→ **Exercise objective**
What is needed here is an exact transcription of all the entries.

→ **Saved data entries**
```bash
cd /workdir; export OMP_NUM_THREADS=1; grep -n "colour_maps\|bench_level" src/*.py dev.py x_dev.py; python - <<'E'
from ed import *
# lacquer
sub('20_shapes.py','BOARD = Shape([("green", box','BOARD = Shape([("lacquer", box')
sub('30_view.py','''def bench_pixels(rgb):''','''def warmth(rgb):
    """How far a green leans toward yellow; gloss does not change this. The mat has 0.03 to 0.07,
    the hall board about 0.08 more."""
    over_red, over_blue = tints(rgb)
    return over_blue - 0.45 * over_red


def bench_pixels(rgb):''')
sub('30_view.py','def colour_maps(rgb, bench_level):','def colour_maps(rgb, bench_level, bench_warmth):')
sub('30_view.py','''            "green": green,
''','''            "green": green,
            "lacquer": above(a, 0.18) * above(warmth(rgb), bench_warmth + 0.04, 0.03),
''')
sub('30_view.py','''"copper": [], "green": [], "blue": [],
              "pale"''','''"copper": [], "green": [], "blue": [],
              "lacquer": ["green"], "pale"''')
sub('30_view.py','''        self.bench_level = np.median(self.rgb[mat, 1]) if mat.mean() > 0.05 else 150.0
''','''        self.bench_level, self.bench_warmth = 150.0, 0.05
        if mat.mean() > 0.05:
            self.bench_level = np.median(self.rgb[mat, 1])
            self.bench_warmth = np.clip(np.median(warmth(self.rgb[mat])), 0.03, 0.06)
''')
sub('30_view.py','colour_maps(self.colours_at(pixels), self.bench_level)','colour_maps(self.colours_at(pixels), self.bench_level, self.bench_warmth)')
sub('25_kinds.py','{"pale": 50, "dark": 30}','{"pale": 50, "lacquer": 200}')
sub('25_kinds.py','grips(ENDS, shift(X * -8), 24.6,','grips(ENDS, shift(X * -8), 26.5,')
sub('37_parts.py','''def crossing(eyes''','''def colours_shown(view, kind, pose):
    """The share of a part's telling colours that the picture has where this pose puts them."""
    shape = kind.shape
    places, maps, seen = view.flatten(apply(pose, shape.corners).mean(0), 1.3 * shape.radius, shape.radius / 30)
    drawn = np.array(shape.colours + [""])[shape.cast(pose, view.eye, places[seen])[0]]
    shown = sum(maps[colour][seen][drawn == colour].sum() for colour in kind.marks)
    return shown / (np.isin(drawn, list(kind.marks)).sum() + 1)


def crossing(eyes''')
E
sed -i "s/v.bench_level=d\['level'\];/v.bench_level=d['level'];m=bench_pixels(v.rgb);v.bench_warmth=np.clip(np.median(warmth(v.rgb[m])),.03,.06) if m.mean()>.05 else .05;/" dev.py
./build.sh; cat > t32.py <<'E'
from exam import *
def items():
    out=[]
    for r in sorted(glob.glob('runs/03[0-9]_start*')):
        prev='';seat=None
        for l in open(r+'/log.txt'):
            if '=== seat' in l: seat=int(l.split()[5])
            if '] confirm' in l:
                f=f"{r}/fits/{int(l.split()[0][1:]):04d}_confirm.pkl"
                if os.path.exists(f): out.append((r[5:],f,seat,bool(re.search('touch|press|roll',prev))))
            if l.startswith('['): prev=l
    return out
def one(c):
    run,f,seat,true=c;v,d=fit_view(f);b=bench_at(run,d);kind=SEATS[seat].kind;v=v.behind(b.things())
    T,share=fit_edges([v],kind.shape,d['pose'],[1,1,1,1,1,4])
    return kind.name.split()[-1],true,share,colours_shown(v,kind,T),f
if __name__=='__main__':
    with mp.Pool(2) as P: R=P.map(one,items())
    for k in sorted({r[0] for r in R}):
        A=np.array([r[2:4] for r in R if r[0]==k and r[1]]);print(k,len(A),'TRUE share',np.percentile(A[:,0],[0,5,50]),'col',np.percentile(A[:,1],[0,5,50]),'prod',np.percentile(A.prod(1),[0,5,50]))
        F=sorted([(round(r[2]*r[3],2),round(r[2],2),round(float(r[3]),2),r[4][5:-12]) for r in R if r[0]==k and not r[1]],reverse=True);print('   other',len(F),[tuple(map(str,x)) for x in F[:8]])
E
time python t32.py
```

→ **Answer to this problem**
```bash
cd /workdir; export OMP_NUM_THREADS=1; grep -n "colour_maps\|bench_level" src/*.py dev.py x_dev.py; python - <<'E'
from ed import *
# lacquer
sub('20_shapes.py','BOARD = Shape([("green", box','BOARD = Shape([("lacquer", box')
sub('30_view.py','''def bench_pixels(rgb):''','''def warmth(rgb):
    """How far a green leans toward yellow; gloss does not change this. The mat has 0.03 to 0.07,
    the hall board about 0.08 more."""
    over_red, over_blue = tints(rgb)
    return over_blue - 0.45 * over_red


def bench_pixels(rgb):''')
sub('30_view.py','def colour_maps(rgb, bench_level):','def colour_maps(rgb, bench_level, bench_warmth):')
sub('30_view.py','''            "green": green,
''','''            "green": green,
            "lacquer": above(a, 0.18) * above(warmth(rgb), bench_warmth + 0.04, 0.03),
''')
sub('30_view.py','''"copper": [], "green": [], "blue": [],
              "pale"''','''"copper": [], "green": [], "blue": [],
              "lacquer": ["green"], "pale"''')
sub('30_view.py','''        self.bench_level = np.median(self.rgb[mat, 1]) if mat.mean() > 0.05 else 150.0
''','''        self.bench_level, self.bench_warmth = 150.0, 0.05
        if mat.mean() > 0.05:
            self.bench_level = np.median(self.rgb[mat, 1])
            self.bench_warmth = np.clip(np.median(warmth(self.rgb[mat])), 0.03, 0.06)
''')
sub('30_view.py','colour_maps(self.colours_at(pixels), self.bench_level)','colour_maps(self.colours_at(pixels), self.bench_level, self.bench_warmth)')
sub('25_kinds.py','{"pale": 50, "dark": 30}','{"pale": 50, "lacquer": 200}')
sub('25_kinds.py','grips(ENDS, shift(X * -8), 24.6,','grips(ENDS, shift(X * -8), 26.5,')
sub('37_parts.py','''def crossing(eyes''','''def colours_shown(view, kind, pose):
    """The share of a part's telling colours that the picture has where this pose puts them."""
    shape = kind.shape
    places, maps, seen = view.flatten(apply(pose, shape.corners).mean(0), 1.3 * shape.radius, shape.radius / 30)
    drawn = np.array(shape.colours + [""])[shape.cast(pose, view.eye, places[seen])[0]]
    shown = sum(maps[colour][seen][drawn == colour].sum() for colour in kind.marks)
    return shown / (np.isin(drawn, list(kind.marks)).sum() + 1)


def crossing(eyes''')
E
sed -i "s/v.bench_level=d\['level'\];/v.bench_level=d['level'];m=bench_pixels(v.rgb);v.bench_warmth=np.clip(np.median(warmth(v.rgb[m])),.03,.06) if m.mean()>.05 else .05;/" dev.py
./build.sh; cat > t32.py <<'E'
from exam import *
def items():
    out=[]
    for r in sorted(glob.glob('runs/03[0-9]_start*')):
        prev='';seat=None
        for l in open(r+'/log.txt'):
            if '=== seat' in l: seat=int(l.split()[5])
            if '] confirm' in l:
                f=f"{r}/fits/{int(l.split()[0][1:]):04d}_confirm.pkl"
                if os.path.exists(f): out.append((r[5:],f,seat,bool(re.search('touch|press|roll',prev))))
            if l.startswith('['): prev=l
    return out
def one(c):
    run,f,seat,true=c;v,d=fit_view(f);b=bench_at(run,d);kind=SEATS[seat].kind;v=v.behind(b.things())
    T,share=fit_edges([v],kind.shape,d['pose'],[1,1,1,1,1,4])
    return kind.name.split()[-1],true,share,colours_shown(v,kind,T),f
if __name__=='__main__':
    with mp.Pool(2) as P: R=P.map(one,items())
    for k in sorted({r[0] for r in R}):
        A=np.array([r[2:4] for r in R if r[0]==k and r[1]]);print(k,len(A),'TRUE share',np.percentile(A[:,0],[0,5,50]),'col',np.percentile(A[:,1],[0,5,50]),'prod',np.percentile(A.prod(1),[0,5,50]))
        F=sorted([(round(r[2]*r[3],2),round(r[2],2),round(float(r[3]),2),r[4][5:-12]) for r in R if r[0]==k and not r[1]],reverse=True);print('   other',len(F),[tuple(map(str,x)) for x in F[:8]])
E
time python t32.py
```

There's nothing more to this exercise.